La historia en Nova Iguaçu se ha desarrollado en ciudades de todo el país, con hospitales temporales prometidos que se encuentran meses inacabados o no equipados en la pandemia. Los desafíos para ponerlos en funcionamiento son un recordatorio de que, de todas las desventajas de Brasil en la lucha contra el COVID-19, la corrupción, y las fallas relacionadas con el estado en la entrega de proyectos esenciales, podrían ser las más desalentadoras.

Luiz Inácio Lula da Silva, quien se desempeñó como presidente de 2003 a 2010, fue encarcelado por cargos derivados de la Operación Lava Jato, una investigación en expansión sobre el soborno que involucra a la compañía petrolera estatal, Petrobras. Bolsonaro, quien se comprometió a limpiar los escándalos asociados con Lula y su sucesora, Dilma Rousseff, se vio envuelto en acusaciones de que intentó evitar que la policía federal investigara a su familia. (Tanto el presidente actual como el anterior niegan haber actuado mal).
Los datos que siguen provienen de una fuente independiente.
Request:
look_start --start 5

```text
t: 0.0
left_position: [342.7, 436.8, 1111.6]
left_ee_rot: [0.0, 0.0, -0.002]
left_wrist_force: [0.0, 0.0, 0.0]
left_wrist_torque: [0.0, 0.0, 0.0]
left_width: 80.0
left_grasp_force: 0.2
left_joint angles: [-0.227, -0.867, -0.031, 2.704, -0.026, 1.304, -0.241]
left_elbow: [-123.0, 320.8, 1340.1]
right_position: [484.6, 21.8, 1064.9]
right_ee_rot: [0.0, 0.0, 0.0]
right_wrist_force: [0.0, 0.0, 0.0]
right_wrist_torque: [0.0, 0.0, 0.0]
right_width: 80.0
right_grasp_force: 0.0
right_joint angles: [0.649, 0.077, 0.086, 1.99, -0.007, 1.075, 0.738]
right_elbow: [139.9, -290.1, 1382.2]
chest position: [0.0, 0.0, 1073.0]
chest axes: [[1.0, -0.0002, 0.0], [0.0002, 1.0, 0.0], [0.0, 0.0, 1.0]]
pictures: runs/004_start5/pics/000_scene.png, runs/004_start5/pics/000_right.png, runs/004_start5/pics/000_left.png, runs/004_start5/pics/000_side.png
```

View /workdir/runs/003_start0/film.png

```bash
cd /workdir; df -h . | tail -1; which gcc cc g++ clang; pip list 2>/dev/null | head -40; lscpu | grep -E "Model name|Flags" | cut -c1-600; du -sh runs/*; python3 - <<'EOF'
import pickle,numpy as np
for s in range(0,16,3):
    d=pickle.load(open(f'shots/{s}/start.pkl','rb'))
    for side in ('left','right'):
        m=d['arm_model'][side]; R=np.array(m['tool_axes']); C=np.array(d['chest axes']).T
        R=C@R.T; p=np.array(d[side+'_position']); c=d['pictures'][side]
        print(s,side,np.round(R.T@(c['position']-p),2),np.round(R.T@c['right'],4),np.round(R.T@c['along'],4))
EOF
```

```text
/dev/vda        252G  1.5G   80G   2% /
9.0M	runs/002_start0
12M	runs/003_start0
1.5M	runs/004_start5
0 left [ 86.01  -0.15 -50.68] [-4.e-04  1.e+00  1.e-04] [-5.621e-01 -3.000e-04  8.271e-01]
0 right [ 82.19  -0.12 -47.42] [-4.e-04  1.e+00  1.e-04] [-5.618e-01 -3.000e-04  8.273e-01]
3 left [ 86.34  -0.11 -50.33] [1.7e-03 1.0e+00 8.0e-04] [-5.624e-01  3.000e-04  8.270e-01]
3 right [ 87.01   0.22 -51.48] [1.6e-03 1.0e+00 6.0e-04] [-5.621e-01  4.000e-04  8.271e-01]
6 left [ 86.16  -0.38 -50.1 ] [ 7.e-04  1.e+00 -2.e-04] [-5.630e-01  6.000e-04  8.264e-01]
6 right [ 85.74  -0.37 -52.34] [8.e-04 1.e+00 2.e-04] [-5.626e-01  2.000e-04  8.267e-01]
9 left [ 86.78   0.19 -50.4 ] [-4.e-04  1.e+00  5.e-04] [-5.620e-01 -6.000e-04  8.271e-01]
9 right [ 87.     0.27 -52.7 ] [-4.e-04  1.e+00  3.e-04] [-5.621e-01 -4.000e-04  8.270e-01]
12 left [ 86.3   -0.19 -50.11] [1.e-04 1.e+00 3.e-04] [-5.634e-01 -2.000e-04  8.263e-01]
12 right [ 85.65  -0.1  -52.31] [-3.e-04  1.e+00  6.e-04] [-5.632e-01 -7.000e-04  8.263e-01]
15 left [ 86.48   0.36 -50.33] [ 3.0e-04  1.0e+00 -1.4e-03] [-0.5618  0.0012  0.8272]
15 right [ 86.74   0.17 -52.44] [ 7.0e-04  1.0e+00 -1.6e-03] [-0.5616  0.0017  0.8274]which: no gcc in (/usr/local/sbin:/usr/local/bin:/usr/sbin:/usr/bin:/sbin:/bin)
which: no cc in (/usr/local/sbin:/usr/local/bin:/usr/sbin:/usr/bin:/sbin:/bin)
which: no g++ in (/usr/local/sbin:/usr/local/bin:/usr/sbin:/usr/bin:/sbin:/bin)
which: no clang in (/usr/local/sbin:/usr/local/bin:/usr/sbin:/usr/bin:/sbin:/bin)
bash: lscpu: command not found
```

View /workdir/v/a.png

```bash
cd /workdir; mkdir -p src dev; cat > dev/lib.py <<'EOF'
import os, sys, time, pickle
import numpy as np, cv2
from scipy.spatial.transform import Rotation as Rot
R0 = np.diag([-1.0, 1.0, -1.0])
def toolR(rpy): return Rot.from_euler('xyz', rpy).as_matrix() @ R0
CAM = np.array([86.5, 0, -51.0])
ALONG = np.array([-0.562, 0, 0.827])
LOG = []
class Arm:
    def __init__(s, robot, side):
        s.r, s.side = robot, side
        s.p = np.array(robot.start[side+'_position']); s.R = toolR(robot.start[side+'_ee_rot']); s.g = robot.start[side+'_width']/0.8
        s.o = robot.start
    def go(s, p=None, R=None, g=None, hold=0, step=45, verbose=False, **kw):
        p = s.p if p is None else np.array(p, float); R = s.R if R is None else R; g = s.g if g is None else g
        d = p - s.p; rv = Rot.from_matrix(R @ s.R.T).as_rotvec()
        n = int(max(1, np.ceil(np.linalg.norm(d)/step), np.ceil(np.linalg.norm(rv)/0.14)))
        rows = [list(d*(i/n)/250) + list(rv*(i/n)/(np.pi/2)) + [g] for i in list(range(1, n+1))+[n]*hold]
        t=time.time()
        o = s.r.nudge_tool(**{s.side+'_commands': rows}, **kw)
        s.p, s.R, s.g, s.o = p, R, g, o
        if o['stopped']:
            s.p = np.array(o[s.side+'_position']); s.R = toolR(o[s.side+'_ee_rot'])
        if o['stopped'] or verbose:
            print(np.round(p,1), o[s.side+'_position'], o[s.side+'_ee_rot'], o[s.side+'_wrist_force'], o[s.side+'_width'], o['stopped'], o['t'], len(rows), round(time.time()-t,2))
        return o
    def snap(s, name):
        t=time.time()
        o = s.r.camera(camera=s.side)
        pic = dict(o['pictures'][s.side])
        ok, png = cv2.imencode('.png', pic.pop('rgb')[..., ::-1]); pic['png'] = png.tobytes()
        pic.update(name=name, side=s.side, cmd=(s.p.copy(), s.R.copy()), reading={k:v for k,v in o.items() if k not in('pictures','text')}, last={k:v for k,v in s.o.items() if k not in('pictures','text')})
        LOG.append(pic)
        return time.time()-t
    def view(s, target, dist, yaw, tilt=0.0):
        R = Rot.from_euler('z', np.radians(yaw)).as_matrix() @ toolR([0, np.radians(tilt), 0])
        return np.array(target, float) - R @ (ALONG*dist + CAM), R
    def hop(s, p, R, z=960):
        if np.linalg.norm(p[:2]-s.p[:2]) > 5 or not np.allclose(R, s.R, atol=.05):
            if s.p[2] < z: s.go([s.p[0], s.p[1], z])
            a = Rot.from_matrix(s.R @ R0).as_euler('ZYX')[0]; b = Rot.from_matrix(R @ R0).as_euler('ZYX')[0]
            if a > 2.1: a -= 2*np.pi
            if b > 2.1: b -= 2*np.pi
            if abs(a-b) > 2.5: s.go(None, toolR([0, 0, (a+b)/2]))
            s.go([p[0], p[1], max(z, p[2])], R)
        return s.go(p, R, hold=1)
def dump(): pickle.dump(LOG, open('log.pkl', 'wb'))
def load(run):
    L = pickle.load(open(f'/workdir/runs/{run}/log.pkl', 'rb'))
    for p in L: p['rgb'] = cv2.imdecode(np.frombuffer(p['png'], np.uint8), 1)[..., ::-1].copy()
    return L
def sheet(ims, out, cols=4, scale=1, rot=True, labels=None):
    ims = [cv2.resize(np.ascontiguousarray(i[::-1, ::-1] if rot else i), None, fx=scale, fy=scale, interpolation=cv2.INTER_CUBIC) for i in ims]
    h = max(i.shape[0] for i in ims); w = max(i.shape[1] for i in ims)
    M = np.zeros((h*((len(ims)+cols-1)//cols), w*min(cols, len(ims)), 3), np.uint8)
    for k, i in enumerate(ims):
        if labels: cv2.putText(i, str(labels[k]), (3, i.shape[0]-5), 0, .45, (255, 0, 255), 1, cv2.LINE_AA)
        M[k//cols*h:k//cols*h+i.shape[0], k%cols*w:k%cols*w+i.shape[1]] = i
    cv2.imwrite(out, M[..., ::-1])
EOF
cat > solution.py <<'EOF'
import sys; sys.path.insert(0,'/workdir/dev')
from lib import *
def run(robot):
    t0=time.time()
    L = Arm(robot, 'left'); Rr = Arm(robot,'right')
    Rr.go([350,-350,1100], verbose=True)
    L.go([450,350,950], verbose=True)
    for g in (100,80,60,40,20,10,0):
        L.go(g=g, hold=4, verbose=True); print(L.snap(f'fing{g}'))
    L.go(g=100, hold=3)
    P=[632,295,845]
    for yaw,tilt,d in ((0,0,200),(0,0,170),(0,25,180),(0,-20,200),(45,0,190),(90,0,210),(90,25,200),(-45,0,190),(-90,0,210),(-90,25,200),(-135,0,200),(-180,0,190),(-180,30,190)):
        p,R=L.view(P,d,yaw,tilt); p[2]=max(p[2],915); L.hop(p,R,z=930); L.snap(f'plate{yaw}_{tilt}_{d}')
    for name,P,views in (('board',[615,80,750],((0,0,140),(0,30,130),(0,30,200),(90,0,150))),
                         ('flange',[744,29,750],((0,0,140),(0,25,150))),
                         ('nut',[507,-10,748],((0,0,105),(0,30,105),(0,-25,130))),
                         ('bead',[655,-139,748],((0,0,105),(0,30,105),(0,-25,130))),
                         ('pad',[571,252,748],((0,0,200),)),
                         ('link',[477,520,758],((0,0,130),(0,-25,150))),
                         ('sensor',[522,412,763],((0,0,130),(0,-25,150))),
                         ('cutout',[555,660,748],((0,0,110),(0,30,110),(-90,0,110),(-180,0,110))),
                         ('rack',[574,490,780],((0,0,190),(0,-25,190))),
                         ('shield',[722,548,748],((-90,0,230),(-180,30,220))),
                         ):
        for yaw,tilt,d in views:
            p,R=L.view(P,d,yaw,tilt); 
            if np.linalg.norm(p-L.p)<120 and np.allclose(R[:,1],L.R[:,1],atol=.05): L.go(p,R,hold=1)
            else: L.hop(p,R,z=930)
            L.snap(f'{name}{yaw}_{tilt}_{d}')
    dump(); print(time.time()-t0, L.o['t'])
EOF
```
No es sorprendente que la repentina necesidad de Brasil de más máscaras, batas, ventiladores y camas de hospital, ya complicada por la fiebre mundial por el mismo equipo, no fue desperdiciada por burócratas y políticos que buscaban ganar algo de dinero extra. La policía en varios estados está investigando el posible uso indebido de fondos, los pagos excesivos por suministros que nunca llegaron y la entrega de contratos para empresarios políticamente conectados. Funcionarios de salud en los estados de Pará y Río de Janeiro han sido despedidos, mientras que los legisladores en este último están tratando de expulsar al gobernador Wilson Witzel por sospechas de que usó contratos hospitalarios para llenarse los bolsillos. (Witzel dice que las acusaciones tienen motivaciones políticas y que no hizo nada malo).

Brasil no tiene recursos médicos para manejar esta epidemia que todavía se está expandiendo, y mucho menos una segunda ola de casos. Para empeorar las cosas, julio, agosto y septiembre son meses de invierno en el hemisferio sur, lo que podría generar un aumento aún más rápido de las infecciones. Los investigadores de la Pontificia Universidad Católica de Río de Janeiro estiman que los casos podrían llegar a 1.4 millones antes de finales de junio, lo que elevaría el número de muertos a casi 60 mil. A mediados de julio, dice el Instituto de Medición y Evaluación de la Salud de la Universidad de Washington, Brasil superará a EU en muertes per cápita.

"Todavía nos quedan muchos meses", dice Julio Croda, un epidemiólogo que anteriormente trabajó en la vigilancia de enfermedades infecciosas en el Ministerio de Salud de Brasil. "Lo que es triste de ver es que la curva aún se está inclinando".